Come si suol dire, In media stat virtus e, in questo caso, anche la soluzione: l’IA Ibrida meglio conosciuta come Hybrid AI. Capiamo meglio come funziona quella che in molti definiscono l’intelligenza artificiale del futuro.
Come nella configurazione dell’IA privata:
il Large Language Model utilizzato è addestrato in base alla documentazione interna e, dunque, in grado di fornire risposte attinente all’ambito di competenza, accurate e dettagliate rispetto al know how aziendale;
queste risorse vengono mantenute in locale, dissociate dai tenant pubblici, così che l’azienda possa avere la piena sovranità della piattaforma e dei suoi contenuti, governandone l’accesso grazie al settaggio di diversi gradi di autorizzazione per utenti ed applicazioni esterne;
il dominio end to end dei propri dati e l’utilizzo di connessioni di rete dedicate per spostarli, rende le aziende pronte ad affrontare ogni futura normativa che regolamenterà l’universo AI a livello globale, soddisfando i più severi requisiti di conformità ed evitando così di esporre l’azienda a possibili azioni legali;
Ma come contiene può contenere i costi infrastrutturali e formativi dei Large Language Model privati? Prendendo spunto dalla IA pubblica e facendosi aiutare da una tecnica innovativa chiamata RAG, acronimo di Retrieval-Augmented Generation.
Andiamo per punti:
utilizza i modelli di machine learning resi disponibili in cloud dall’IA pubblica, come abbiamo visto molto più economici rispetto all’ecosistema in-house, facendo venire meno la necessità di muovere i dati al di fuori del contesto aziendale, mantenendoli al sicuro da ogni possibile tentativo di uso improprio;
a garantire la preziosa staticità ci pensa la RAG. Nell’Hybrid AI gli LLM sono infatti ottimizzati grazie all’afflusso mirato di informazioni attuali provenienti dal web, richieste “on demand” quando necessario per completare o aggiornare quelle messe a disposizione dalla knowledge base. Questa operazione avanzata avviene inoltre senza che si modifichi il modello sottostante e dunque non attivando la necessità di investire in una nuova formazione. Il vantaggio è un netto miglioramento dell’output generato, con allucinazioni ridotte al minimo ed interazioni più affidabili che a loro volta alimentano la fiducia dei clienti nei confronti della piattaforma e dell’azienda.

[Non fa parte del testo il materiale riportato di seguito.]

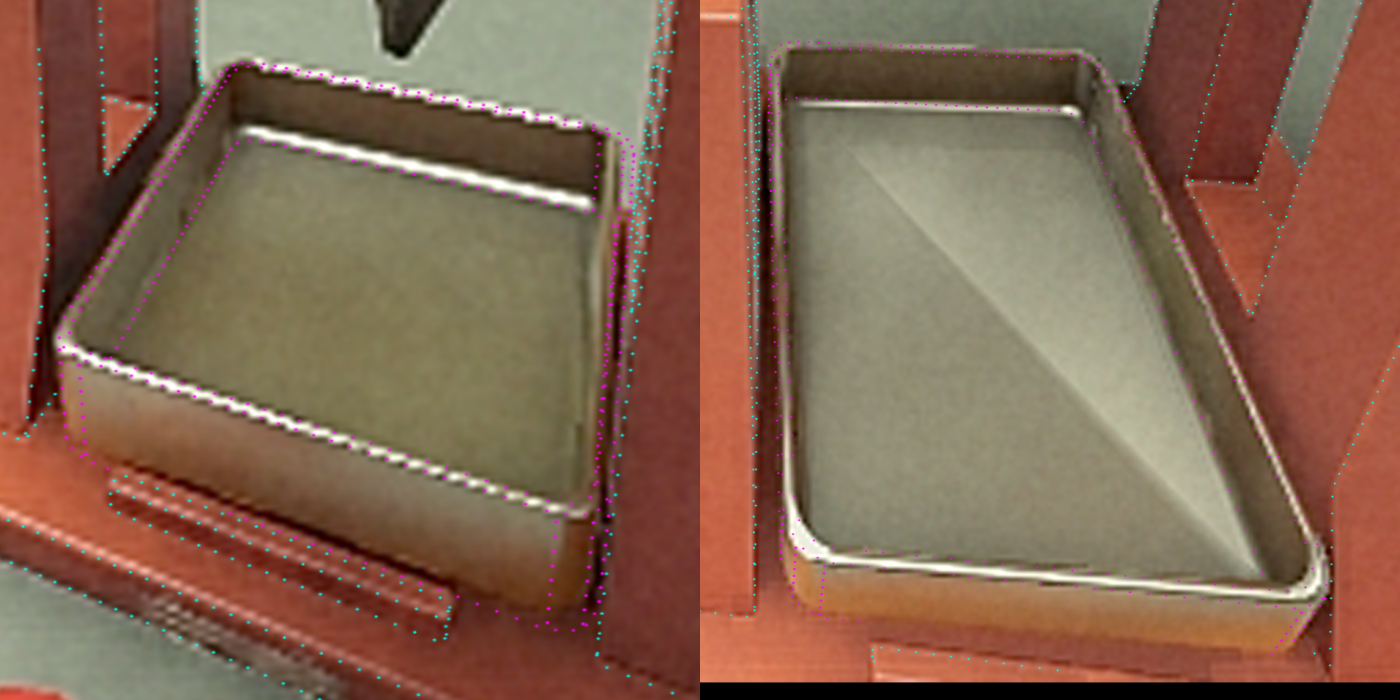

In questo periodo di transizione verso una nuova era tecnologica, per tutte le realtà proiettate al futuro è cruciale la scelta di un approccio all’Intelligenza Articiale in linea con le proprie esigenze ed obiettivi. In particolare, per gli ambiti soggetti a maggior regolamentazione dove l’impatto di una implementazione approssimativa della strategia di AI può avere ricadute anche sul fronte legale.

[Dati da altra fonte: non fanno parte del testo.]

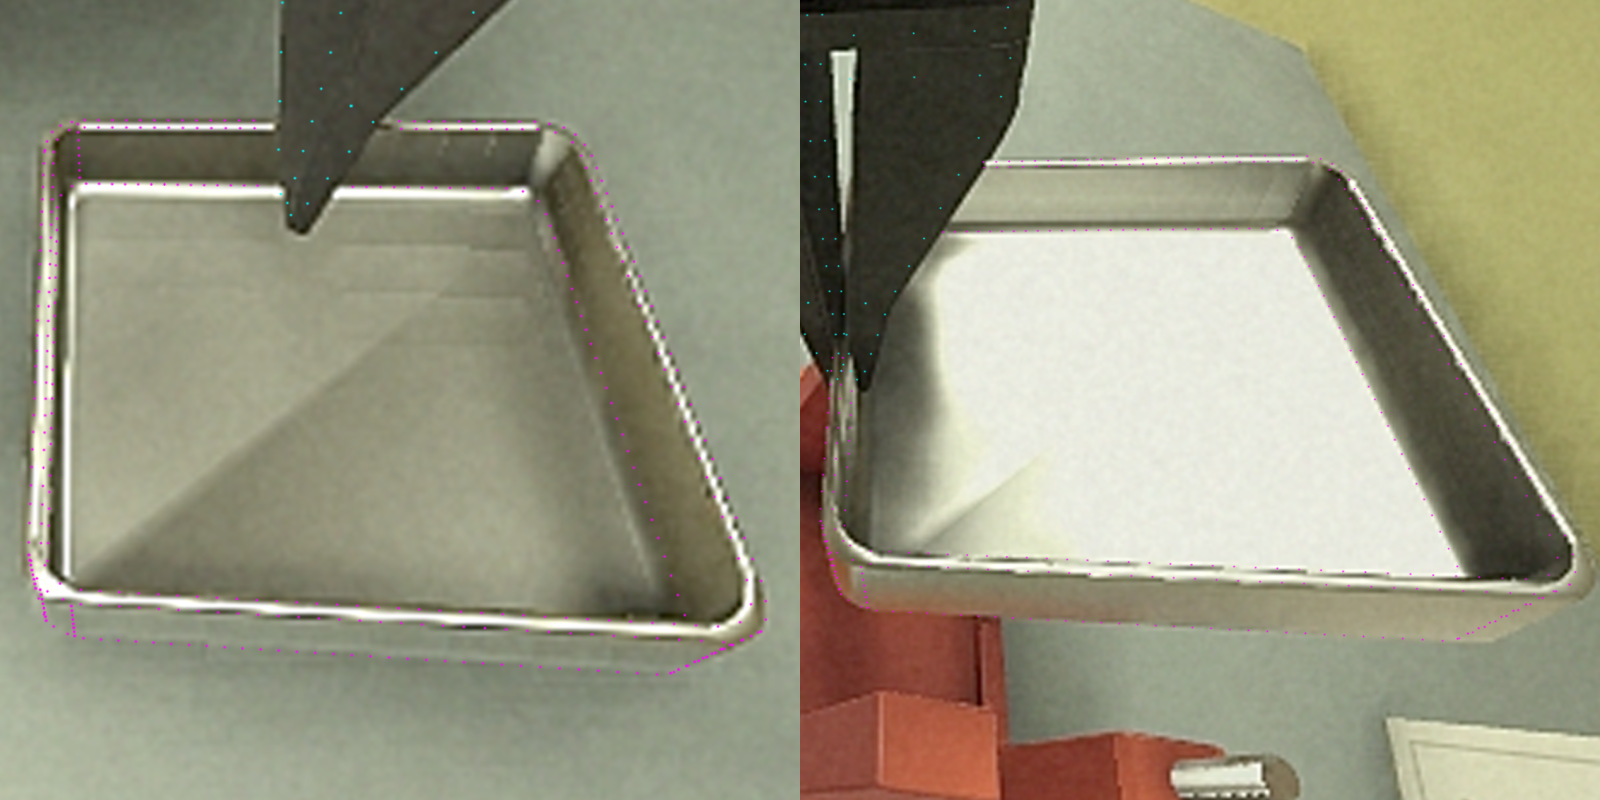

L’IA Ibrida può essere quindi la chiave per le imprese italiane e non per superare le sfide sottese a questa radicale innovazione. Una soluzione democratica e personalizzata, adatta al contesto pubblico come al privato, alle multinazionali come alle PMI in grado di abilitare straordinarie potenzialità di efficientamento e competitività per ogni settore. L’ottimizzazione dei processi produttivi, dell’impiego delle risorse interne e della cura dei propri clienti sono solo i primi risultati che si possono cogliere da un utilizzo studiato e consapevole della GenAI che a lungo termine consolida il patto di fiducia con dipendenti e stakeholder, focalizza gli investimenti sullo sviluppo e determina una maggior competitività dell’intera organizzazione.